Tech layoffs open count increase, torpedo long-shot projects recently

Now the big question is, will these steps be enough?

The answer will become clear in the coming months, but tech companies are trying to remedy the problem by downsizing some of their recent additions and cutting back on long-form projects.

The layoffs announced by tech giants in recent months have been massive compared to last year, when they were still on a hiring spree that accelerated during the pandemic.

For example, Google parent Alphabet Inc said on Friday it would cut 12,000 jobs — about the same number it added in the third quarter of last year, the most recent data it has reported. In the first nine months of 2022, Alphabet added more than 30,000 jobs.

Similarly, Microsoft, which added 40,000 employees in its fiscal year through June, said last week it was cutting a quarter of that number. Facebook parent Meta Platforms Inc said in November that it would cut 11,000 of its workforce after adding more than 15,000 in the first three quarters of 2022.

“We are allocating both our capital and talent to areas of secular growth and long-term competitiveness for the company,” Microsoft CEO Satya Nadella said in a note to employees on Wednesday.

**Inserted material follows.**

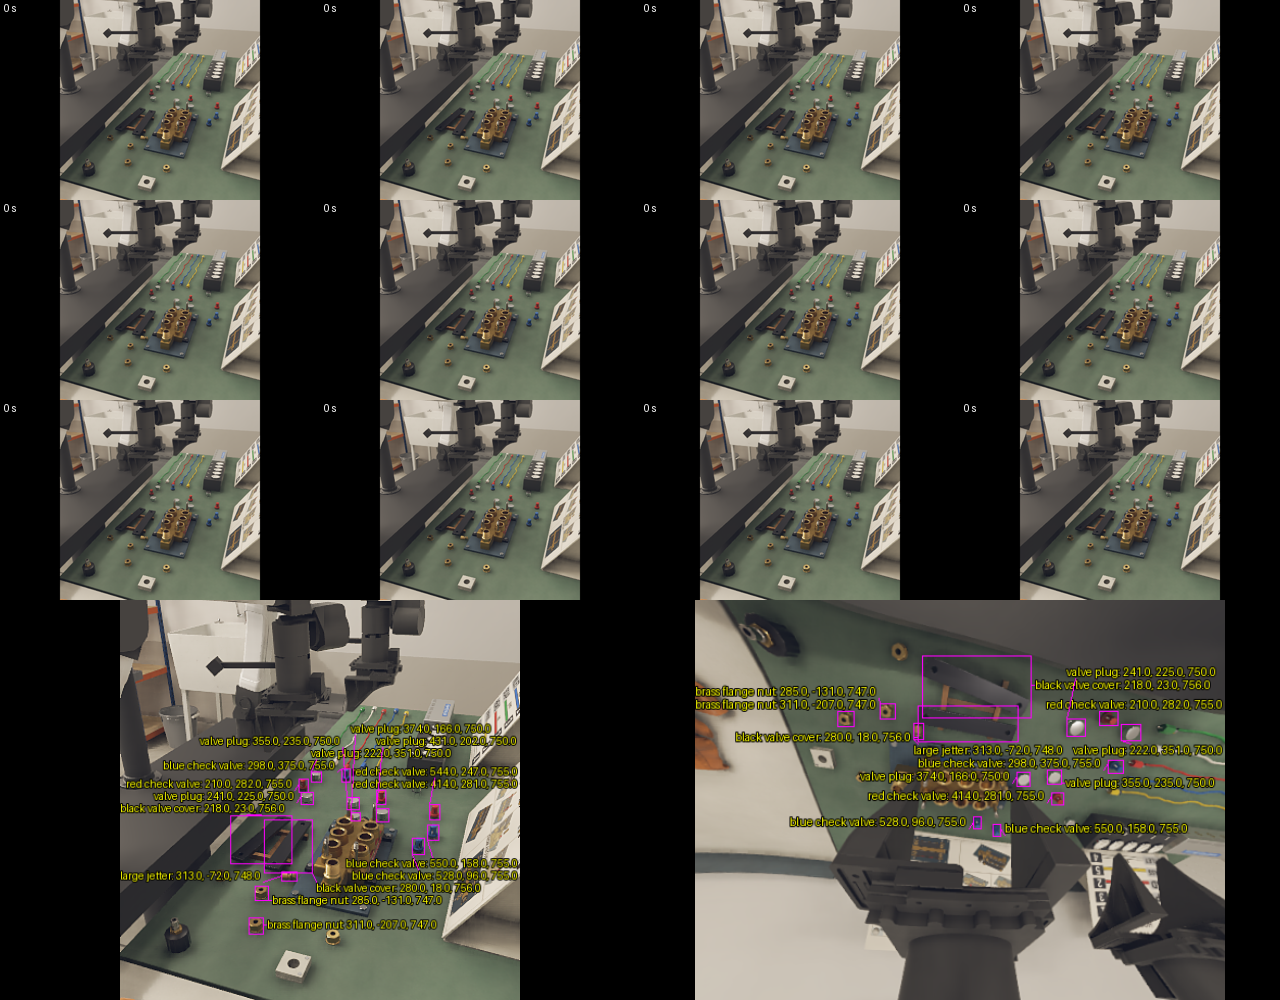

It looks like America’s top tech companies are following their playbook from past economic downturns and are looking to cut, delay or terminate projects. Specifically, the industry is cutting back on areas that are not yet viable businesses and focusing on those that can generate revenue.

As a result, companies are rethinking their moonshots and other unprofitable distractions, fueled by billions of dollars in search of the next big thing.

“It’s time you cleaned house,” said Michael Metzger, a partner at Drake Starr, a global investment bank focused on the technology, media and communications sectors. This is very unfortunate for those affected, but almost natural and somewhat healthy for the industry as a whole.”

Unity Software Inc., maker of the tool used by videogame developers, said last week that it was shuttering its sports and live-entertainment division as the team behind it worked on an initiative that would bring the company closer The results for the period were not expected. ,

“In the current economy, this is not a good time to be in the market,” said John Ricciello, Unity’s CEO. “We’ll put it in the closet and bring it back another day.”

Last year, Snap Inc. discontinued development of its Pixi Flying selfie camera less than four months after launching the product. At The Wall Street Journal’s Tech Live conference in October, company CEO Evan Spiegel said Snap needed to focus on advertising to make more revenue per user and expand the audience for its core social-media product.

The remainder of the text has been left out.